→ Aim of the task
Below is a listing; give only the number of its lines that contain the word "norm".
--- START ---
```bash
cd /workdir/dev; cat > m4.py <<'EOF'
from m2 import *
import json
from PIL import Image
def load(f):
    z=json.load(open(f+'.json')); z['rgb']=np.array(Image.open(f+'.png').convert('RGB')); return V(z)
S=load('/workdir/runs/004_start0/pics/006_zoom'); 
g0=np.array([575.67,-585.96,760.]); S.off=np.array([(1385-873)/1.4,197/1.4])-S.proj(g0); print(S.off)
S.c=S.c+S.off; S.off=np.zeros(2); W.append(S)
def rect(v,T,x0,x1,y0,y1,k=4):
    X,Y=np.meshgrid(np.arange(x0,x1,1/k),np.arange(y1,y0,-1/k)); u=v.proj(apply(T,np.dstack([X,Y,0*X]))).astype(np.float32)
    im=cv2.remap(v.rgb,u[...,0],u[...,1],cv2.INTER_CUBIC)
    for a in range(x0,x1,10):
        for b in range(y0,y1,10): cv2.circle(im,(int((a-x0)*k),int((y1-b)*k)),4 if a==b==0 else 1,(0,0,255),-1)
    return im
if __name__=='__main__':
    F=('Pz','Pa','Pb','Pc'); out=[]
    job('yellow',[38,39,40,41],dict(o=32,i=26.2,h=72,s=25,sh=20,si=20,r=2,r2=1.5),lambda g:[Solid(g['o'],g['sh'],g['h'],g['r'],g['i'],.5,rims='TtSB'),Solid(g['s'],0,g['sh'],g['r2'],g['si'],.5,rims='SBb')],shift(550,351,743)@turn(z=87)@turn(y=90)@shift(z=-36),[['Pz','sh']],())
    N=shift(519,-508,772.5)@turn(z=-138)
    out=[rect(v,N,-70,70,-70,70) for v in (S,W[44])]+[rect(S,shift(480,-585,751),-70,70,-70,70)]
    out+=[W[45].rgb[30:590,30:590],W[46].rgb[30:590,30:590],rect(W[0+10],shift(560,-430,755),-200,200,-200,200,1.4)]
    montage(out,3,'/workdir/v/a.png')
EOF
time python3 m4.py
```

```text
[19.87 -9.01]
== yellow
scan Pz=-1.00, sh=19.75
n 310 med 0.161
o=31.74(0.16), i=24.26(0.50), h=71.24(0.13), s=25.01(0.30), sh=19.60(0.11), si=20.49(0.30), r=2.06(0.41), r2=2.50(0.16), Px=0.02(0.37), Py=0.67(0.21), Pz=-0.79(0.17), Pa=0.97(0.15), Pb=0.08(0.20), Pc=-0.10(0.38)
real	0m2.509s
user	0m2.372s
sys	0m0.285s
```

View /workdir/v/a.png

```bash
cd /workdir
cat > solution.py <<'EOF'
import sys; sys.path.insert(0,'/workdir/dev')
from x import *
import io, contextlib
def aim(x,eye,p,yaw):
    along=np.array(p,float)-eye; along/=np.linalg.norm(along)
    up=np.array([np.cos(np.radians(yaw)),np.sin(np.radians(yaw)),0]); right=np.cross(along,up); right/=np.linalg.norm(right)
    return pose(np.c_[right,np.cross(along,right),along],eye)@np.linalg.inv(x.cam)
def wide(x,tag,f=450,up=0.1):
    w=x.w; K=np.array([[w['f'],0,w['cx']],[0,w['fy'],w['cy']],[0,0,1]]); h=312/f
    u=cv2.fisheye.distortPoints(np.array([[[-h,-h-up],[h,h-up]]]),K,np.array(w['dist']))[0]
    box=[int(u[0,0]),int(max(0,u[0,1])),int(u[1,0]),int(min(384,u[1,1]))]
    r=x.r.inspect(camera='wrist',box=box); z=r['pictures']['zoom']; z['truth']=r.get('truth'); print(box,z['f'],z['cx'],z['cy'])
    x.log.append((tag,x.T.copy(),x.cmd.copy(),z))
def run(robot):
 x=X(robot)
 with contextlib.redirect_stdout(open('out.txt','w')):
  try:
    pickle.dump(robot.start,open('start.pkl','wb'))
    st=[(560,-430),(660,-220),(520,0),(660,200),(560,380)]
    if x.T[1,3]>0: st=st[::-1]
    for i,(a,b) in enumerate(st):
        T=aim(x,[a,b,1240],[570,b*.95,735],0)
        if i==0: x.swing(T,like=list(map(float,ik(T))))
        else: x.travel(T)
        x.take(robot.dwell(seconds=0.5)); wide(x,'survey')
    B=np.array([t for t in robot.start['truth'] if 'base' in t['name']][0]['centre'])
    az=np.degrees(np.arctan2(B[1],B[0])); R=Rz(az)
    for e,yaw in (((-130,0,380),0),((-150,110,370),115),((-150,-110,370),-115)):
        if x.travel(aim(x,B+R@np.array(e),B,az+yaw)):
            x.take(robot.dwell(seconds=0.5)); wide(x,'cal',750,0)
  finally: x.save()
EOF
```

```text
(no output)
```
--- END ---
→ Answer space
2